Il film fu girato tra le cittadine di Teslic (serba) Usora (croati) e Tešanj (musulmana) dove erano avvenuti gravi fatti di pulizia etnica e battaglie cruente per quattro lunghi anni. Scelsi come «armieri» dei veterani di guerra di tutte e tre le etnie e feci un accordo con il comando della polizia bosniaca: ogni giorno mandava sul set una trentina di Kalashnikov e diverse pistole. Armi vere che erano custodite da tre poliziotti e venivano prelevate dalle auto della polizia solo dagli «armieri», se c’era bisogno per delle scene.

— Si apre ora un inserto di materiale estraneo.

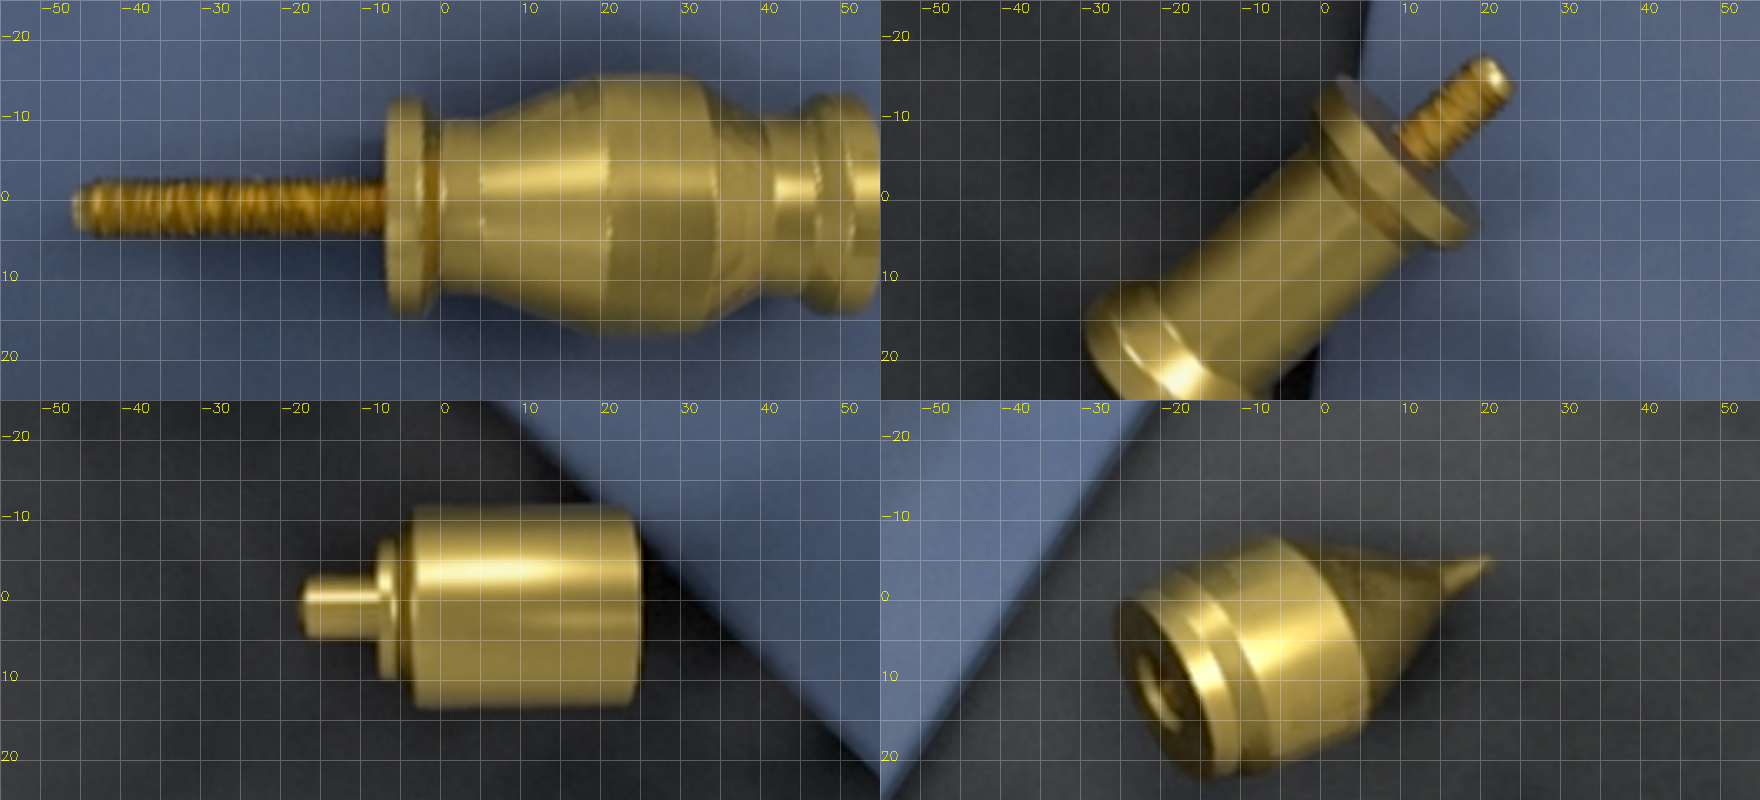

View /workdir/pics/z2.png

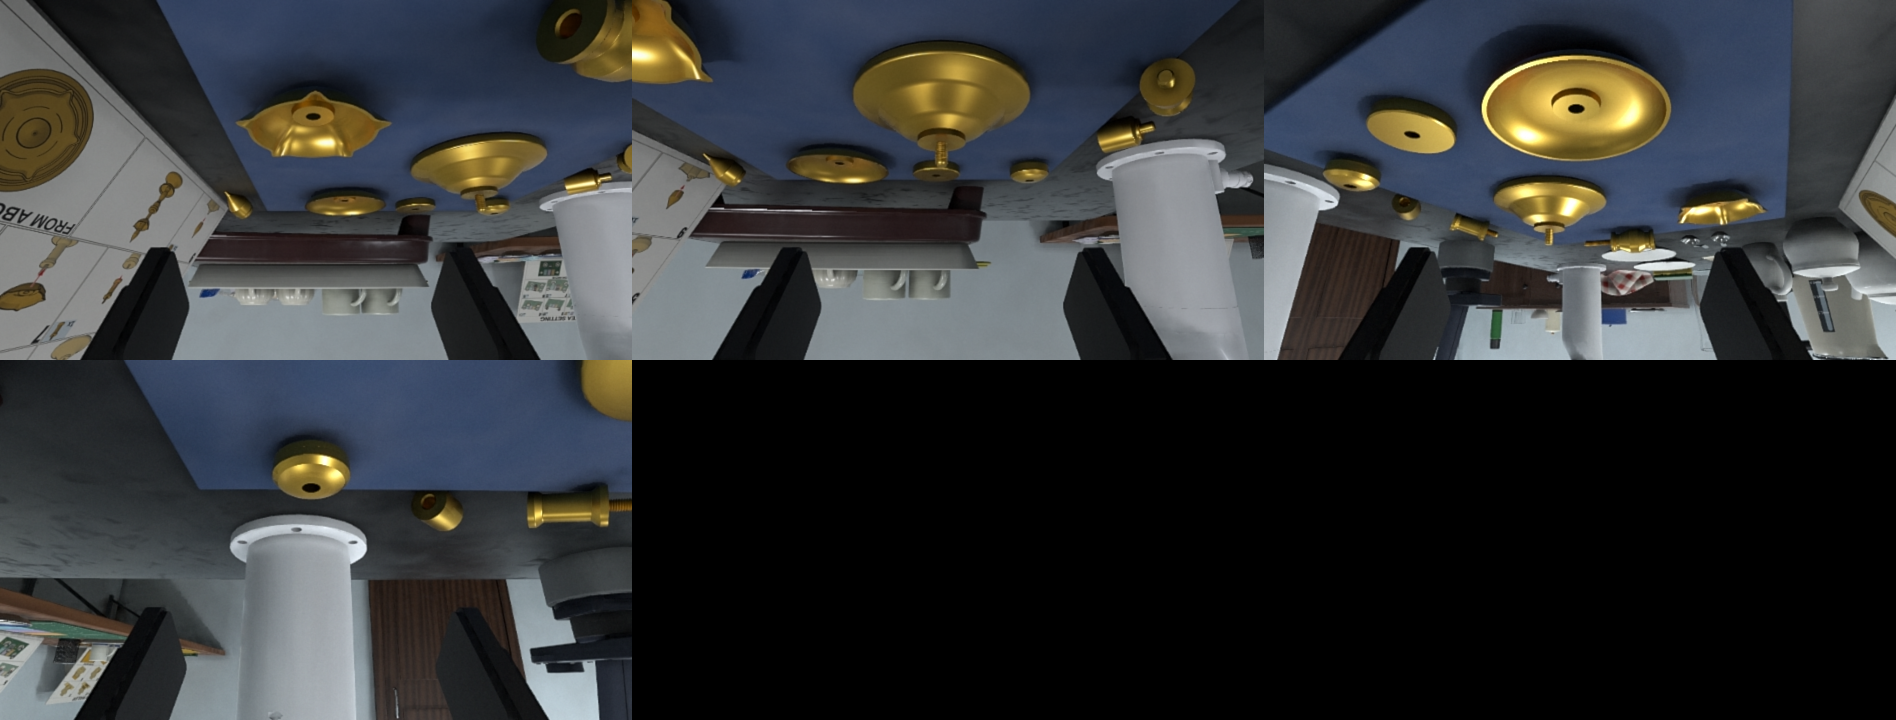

Vietai di portare proiettili veri sul set e provammo le pallottole a salve da esercitazione dell’esercito bosniaco, ma dopo quattro anni di conflitto con pallottole vere, quelle finte erano inutilizzabili: facevano inceppare i Kalashnikov e producevano un suono da cartone animato.

Gli «armieri» bosniaci risolsero brillantemente il problema delle munizioni a salve, della fiammata che doveva uscire dalle armi al momento dello sparo e del suono. C’erano però altri problemi da risolvere: le esplosioni delle granate di scena e trovare 4 o 5 tank. E poi in molte zone c’erano campi non ancora sminati.

Durante l’assedio di Sarajevo avevo conosciuto Braco, un mito del cinema jugoslavo, famoso per aver fatto saltare addirittura un ponte in una scena di un film, che aveva realizzato gli effetti speciali di mitici kolossal di guerra partigiana ai tempi di Tito. Aveva anche lavorato agli inizi degli anni ’60 a Roma, quando Tito aveva mandato diverse maestranze in Italia per imparare a realizzare nel loro paese i grandi film americani. Braco era già in pensione e molto provato da quattro anni di assedio, ma lo convinsi a lavorare nel mio piccolo film.

Mi presentò una lista di materiali che mi fece impallidire: «dieci chili di dinamite, 200 chili di polvere da sparo» e tanto altro. Gli chiesi preoccupato se volesse scatenare una seconda guerra. «Quando tu regista mi chiedi qualsiasi effetto di scena, devo essere pronto…» mi rispose con un tipico sorriso ironico bosniaco. Con il suo scudiero, un anziano pirotecnico, ottenute le necessarie autorizzazioni, acquistò gli esplosivi nella fabbrica di Konjic. Il comandante della polizia, un serbo di Teslic, per nulla preoccupato che una persona di etnia avversa portasse tutti quegli esplosivi nel suo territorio, mi rispose: «Nemaproblema!» Imposi però che gli esplosivi venissero custoditi dalla polizia, che li depositò in un caveau di una banca. Braco fece effetti speciali straordinari, ricordo ancora l’esplosione di una mina anticarro in un laghetto. La colonna d’acqua doveva superare in altezza una parete di pietra alta 30-40 metri. Buona la prima, grazie a Braco.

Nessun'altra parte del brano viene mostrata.